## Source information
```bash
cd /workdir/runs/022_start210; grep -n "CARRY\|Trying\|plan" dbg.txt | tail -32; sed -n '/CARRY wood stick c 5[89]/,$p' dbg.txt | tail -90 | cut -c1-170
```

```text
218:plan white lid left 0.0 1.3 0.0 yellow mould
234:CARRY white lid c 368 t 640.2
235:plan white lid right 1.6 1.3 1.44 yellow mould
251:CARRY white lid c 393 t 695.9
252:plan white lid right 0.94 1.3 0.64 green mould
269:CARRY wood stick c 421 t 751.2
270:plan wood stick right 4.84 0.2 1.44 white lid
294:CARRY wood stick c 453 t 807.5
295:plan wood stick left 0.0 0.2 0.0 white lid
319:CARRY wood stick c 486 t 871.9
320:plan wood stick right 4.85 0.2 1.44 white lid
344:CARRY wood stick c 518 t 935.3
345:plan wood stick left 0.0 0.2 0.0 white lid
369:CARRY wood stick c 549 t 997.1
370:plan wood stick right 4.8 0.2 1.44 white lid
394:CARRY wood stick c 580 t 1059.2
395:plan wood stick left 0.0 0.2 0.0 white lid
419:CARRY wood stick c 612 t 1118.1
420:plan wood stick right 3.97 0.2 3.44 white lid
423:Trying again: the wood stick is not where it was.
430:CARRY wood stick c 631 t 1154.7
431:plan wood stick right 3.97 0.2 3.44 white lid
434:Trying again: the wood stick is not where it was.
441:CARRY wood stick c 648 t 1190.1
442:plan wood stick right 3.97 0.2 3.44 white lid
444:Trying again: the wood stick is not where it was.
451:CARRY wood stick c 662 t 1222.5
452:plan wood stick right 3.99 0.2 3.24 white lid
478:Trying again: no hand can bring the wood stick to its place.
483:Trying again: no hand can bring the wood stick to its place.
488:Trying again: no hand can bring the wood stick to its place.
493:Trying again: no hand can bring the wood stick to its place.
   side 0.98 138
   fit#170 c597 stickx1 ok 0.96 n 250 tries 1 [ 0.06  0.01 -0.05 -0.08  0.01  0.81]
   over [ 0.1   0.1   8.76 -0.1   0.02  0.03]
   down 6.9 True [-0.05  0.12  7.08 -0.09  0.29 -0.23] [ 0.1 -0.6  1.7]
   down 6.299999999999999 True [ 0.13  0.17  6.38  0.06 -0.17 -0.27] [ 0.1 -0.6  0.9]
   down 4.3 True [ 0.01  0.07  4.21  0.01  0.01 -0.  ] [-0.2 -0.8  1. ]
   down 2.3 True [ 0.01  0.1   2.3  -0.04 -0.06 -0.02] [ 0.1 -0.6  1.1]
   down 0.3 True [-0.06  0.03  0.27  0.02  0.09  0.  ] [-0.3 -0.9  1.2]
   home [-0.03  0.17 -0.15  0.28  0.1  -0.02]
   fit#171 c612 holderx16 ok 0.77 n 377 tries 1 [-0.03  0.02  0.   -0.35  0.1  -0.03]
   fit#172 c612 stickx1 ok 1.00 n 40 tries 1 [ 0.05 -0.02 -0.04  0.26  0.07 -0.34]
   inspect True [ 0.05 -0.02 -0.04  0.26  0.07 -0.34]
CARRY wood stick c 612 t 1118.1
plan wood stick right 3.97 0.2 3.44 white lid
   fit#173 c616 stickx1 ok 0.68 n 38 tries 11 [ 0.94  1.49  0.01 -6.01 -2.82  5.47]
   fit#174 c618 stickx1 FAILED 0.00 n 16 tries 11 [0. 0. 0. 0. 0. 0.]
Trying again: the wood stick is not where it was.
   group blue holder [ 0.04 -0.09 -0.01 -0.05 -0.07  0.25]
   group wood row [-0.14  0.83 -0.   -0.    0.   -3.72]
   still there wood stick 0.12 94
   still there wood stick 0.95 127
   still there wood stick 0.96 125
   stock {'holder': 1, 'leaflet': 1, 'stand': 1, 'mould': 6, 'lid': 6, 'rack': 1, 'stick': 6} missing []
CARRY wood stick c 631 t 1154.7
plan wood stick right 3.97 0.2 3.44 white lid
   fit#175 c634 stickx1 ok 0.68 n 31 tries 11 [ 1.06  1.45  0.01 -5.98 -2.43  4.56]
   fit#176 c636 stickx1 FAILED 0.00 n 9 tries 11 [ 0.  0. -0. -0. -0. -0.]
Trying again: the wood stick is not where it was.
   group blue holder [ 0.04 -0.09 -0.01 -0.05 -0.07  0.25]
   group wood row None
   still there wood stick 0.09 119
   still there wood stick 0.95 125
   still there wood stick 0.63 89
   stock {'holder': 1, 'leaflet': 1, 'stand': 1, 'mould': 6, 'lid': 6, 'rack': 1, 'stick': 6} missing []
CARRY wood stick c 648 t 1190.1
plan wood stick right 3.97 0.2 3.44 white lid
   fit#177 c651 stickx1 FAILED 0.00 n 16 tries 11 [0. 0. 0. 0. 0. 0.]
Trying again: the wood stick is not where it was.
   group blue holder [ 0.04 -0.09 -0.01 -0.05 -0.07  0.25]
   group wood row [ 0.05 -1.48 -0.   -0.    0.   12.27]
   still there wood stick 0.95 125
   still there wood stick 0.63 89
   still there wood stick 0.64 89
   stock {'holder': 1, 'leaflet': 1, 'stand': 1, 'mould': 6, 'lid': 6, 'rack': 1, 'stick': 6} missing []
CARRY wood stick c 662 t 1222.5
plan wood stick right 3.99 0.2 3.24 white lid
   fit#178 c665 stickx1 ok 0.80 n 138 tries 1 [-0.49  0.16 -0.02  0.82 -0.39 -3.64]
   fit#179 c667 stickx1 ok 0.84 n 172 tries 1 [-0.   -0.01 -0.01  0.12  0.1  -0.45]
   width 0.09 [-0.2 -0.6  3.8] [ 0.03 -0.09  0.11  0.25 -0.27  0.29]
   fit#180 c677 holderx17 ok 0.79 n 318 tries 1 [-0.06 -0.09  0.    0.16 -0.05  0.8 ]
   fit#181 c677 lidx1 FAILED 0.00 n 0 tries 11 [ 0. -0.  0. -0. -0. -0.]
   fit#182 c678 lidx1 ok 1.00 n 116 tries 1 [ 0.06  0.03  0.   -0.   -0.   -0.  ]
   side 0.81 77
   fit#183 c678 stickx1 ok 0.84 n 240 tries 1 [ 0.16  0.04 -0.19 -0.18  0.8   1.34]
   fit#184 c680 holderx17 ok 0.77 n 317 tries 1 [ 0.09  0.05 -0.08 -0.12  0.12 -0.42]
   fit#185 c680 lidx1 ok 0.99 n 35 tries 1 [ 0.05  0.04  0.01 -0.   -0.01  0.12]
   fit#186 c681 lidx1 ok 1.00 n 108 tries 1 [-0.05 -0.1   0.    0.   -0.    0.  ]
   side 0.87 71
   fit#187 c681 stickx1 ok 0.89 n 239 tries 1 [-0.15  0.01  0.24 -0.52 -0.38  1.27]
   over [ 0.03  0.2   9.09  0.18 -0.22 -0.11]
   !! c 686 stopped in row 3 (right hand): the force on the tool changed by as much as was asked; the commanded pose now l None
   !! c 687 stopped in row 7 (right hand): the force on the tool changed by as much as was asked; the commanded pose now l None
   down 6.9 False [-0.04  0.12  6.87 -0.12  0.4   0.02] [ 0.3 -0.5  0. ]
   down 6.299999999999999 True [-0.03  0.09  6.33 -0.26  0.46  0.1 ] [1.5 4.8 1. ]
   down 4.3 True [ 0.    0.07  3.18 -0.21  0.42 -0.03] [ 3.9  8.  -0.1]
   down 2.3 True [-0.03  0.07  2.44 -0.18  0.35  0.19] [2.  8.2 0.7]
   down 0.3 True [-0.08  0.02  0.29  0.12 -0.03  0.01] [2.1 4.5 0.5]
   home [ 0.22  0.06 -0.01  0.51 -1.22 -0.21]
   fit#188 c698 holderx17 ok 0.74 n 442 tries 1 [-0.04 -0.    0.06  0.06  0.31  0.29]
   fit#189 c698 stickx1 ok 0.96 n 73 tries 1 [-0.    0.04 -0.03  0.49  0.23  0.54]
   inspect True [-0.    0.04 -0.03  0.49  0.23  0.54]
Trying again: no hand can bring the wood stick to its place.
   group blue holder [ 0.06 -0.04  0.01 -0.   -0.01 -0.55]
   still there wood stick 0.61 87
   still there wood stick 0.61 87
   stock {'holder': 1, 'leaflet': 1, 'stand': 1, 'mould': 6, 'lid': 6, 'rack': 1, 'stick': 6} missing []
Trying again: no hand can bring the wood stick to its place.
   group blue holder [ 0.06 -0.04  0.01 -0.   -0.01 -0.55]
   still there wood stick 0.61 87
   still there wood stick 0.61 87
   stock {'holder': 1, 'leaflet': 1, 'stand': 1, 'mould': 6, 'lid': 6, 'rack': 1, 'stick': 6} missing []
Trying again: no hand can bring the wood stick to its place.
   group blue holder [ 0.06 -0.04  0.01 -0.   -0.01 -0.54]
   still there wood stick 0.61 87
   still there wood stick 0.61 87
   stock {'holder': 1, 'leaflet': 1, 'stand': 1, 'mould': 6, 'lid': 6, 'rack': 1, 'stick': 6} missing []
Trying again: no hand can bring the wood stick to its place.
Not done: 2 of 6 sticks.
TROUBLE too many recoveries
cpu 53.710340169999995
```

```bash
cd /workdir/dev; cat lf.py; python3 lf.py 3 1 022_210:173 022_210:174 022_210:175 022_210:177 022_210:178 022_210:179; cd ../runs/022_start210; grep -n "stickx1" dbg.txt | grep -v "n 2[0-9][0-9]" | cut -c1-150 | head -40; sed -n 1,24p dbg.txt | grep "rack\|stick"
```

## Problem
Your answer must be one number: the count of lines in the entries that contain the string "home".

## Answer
2